5ª – A ora recorrida tinha que demonstrar que, em virtude da idade ou das suas condições de saúde, não tinha capacidade para reiniciar ou iniciar o exercício de uma atividade profissional com vista a prover à sua subsistência, caso contrário deveria continuar a atividade produtiva que desenvolvia aquando do casamento e após a separação de facto.
Já que,
6ª – Face às alterações jurídicas ocorridas com a entrada em vigor da Lei nº 60/2008, de 31 de outubro, aplicável ao caso em apreço, os ex-cônjuges devem, após o divórcio, prover ao seu sustento, sendo o direito a alimentos entre ex-cônjuges excecional, vd. Ac. RP, proc. nº 1148/08.3 TBVNG P.1, Ac. RC. 320/10.6 TBTMR e Ac. Do STJ, porc. 320/10.6 TBTMR.C1.S1, todos in www.dgsi.pt e “ O casamento não cria uma expectativa jurídica de garantia da auto-suficiência, durante e após a dissolução do matrimónio, o que consubstanciaria um verdadeiro “seguro de vida” por não ser concebível a manutenção de um satus económico” atinente a uma relação jurídica já extinta, sendo certo que cada cônjuge deve prover à sua subsistência, depois do divórcio.”, Ac. do STJ in proc. 320/10.6 TBTMR. C1.S1, in www.dgsi.pt.
Ora,
7ª – Não tendo a ora recorrida alegado e provado factos que, sem qualquer margem para dúvida, resulte a necessidade da R. a alimentos e a impossibilidade da mesma prover total ou parcialmente à sua subsistência, não pode ser-lhe atribuída qualquer pensão de alimentos, sob pena de violação do disposto no artº 2016º, nº 1, do Código Civil.

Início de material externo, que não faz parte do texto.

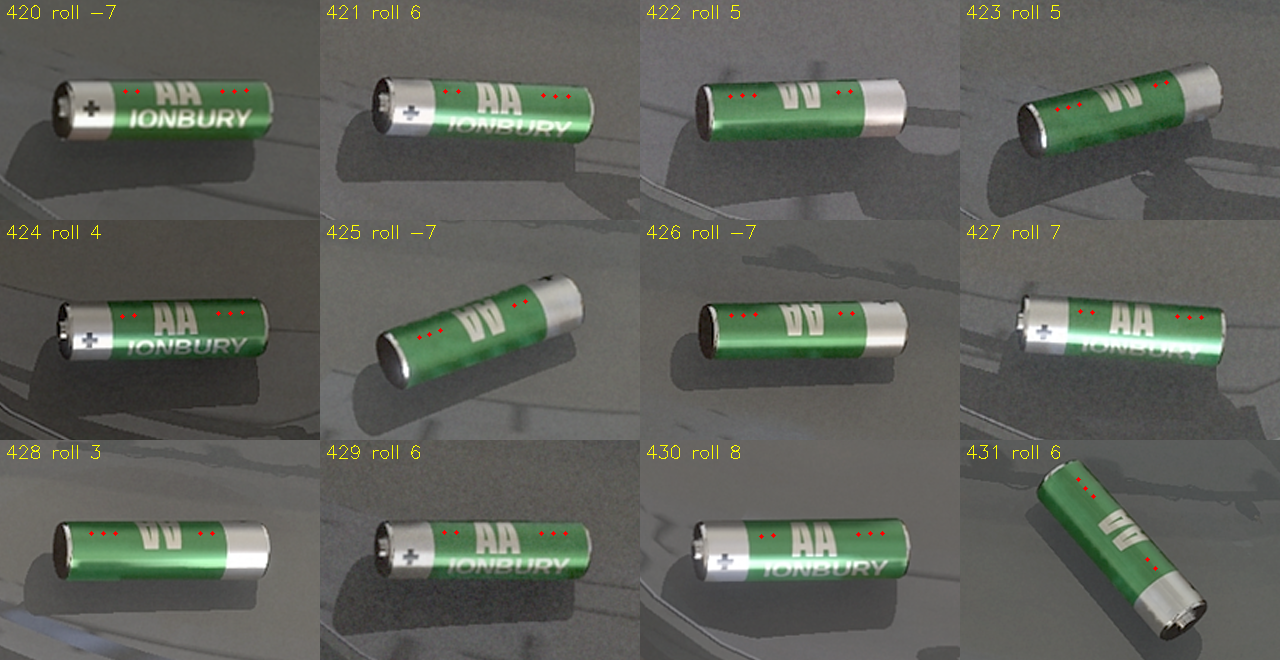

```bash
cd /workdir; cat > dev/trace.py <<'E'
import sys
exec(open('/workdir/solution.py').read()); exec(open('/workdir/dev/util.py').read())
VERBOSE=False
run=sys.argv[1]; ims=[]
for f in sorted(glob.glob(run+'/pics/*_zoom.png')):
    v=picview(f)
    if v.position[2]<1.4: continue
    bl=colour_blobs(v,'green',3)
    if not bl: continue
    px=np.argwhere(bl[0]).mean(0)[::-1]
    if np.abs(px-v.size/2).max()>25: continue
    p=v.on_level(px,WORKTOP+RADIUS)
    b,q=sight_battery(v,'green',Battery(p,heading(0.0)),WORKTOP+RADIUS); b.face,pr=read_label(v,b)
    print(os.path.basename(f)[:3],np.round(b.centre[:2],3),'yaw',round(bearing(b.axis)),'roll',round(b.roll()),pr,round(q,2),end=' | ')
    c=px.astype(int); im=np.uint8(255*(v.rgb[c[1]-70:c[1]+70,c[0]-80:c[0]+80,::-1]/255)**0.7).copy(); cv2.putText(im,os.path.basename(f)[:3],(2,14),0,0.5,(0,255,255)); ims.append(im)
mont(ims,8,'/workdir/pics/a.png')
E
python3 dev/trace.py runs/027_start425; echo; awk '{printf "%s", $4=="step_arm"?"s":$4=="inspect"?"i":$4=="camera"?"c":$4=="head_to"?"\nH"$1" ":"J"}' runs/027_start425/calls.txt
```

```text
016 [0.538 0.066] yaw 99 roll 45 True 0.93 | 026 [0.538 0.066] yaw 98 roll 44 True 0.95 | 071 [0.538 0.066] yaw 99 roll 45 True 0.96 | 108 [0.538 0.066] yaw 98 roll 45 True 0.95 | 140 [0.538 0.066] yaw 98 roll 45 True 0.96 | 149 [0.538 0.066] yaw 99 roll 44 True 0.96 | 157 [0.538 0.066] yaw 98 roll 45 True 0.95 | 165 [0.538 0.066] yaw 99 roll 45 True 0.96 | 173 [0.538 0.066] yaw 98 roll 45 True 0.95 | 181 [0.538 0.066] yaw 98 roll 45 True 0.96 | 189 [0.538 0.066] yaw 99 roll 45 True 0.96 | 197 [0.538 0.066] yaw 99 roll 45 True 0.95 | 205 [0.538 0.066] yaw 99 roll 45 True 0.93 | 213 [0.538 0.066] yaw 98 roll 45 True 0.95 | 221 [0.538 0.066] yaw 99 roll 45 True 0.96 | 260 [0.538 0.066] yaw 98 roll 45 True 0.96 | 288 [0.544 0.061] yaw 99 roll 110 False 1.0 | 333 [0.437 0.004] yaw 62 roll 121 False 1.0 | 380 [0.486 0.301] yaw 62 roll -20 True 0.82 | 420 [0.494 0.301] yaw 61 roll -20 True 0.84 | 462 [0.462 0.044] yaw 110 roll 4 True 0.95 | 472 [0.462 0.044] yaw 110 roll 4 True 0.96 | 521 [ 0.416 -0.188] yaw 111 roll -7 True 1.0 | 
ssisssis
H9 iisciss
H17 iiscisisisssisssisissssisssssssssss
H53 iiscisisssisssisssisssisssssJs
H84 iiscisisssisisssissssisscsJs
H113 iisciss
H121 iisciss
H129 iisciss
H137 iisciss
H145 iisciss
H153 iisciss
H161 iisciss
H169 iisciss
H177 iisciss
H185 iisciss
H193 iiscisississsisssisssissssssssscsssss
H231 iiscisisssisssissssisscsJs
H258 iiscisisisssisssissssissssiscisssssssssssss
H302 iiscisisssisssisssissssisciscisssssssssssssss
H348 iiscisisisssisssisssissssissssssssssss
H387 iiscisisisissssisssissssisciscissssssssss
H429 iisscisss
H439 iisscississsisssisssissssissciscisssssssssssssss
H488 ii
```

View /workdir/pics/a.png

8ª - Ficou provado que o A. aufere, em média, a título retributivo, o vencimento de € 667,69 (resposta ao quesito 17), que gasta com alimentação o montante de € 200,00 mensalmente e em água, gás, eletricidade a média mensal de € 55,00 e € 10,00 em telefone (resposta aos quesitos 21º e 22º),
Assim,
9ª - Salvo melhor opinião, dúvidas não restam que o ora recorrente, não tem rendimentos e, por via disso, possibilidades que lhe permitam satisfazer a eventual necessidade de alimentos da ora recorrida;
10ª – Tanto mais que o valor da pensão fixada, ou seja, € 150,00 (cento e cinquenta euros), representa cerca de um quinto do seu rendimento mensal.
Pelo que,
11ª - Não esquecendo que a obrigação de alimentos tem de ter em consideração os meios de quem houver de prestá-los, da necessidade de quem tiver de recebê-los, sempre tendo em atenção o limite, dado o seu caráter subsidiário, da possibilidade de o alimentado prover à sua subsistência, não deve ser fixada qualquer pensão de alimentos a favor da ora recorrida, até por razões de manifesta equidade, cfr. artº 2016º, nº 3 do Código Civil, uma vez que o valor fixado põe, inclusivamente, em causa o direito constitucionalmente consagrado do recorrente a uma sobrevivência com um mínimo de dignidade.
Termos em que e nos demais de Direito que Vossa Excelências doutamente suprirão, deve o presente recurso ser julgado procedente e, em consequência, deve ser revogada a douta decisão ora recorrida e que condenou o ora recorrente a pagar à recorrida, a titulo de pensão de alimentos, a quantia mensal de € 150,00 (cento e cinquenta euros), anualmente atualizada em abril, com a primeira atualização em abril de 2014 e com efeitos desde 14 de abril de 2011.”
A Ré/Reconvinte/Apelada contra-alegou, pugnando pelo não provimento da Apelação do Autor/Reconvindo e formulando as seguintes conclusões:
I – A Lei 61/2008 de 31 de Outubro introduziu alterações ao regime da atribuição de pensão de alimentos ao ex-cônjuge, mormente ao artigo 2016º do Código Civil;
II – Cada um dos cônjuges deve assim prover pela sua subsistência posteriormente ao divórcio, sendo certo que, e caso não o consiga fazer na sua totalidade ou parcialmente constitui-se o direito a alimentos nos termos do sobredito artigo;
III – Ainda que não tenha resultado provada a impossibilidade ou a incapacidade da Apelada para trabalhar, certo é que esta conta já com 66 (Sessenta e Seis) anos de idade, facto que aliado à conjuntura socio-economica vigente diminui as probabilidades de obtenção de emprego.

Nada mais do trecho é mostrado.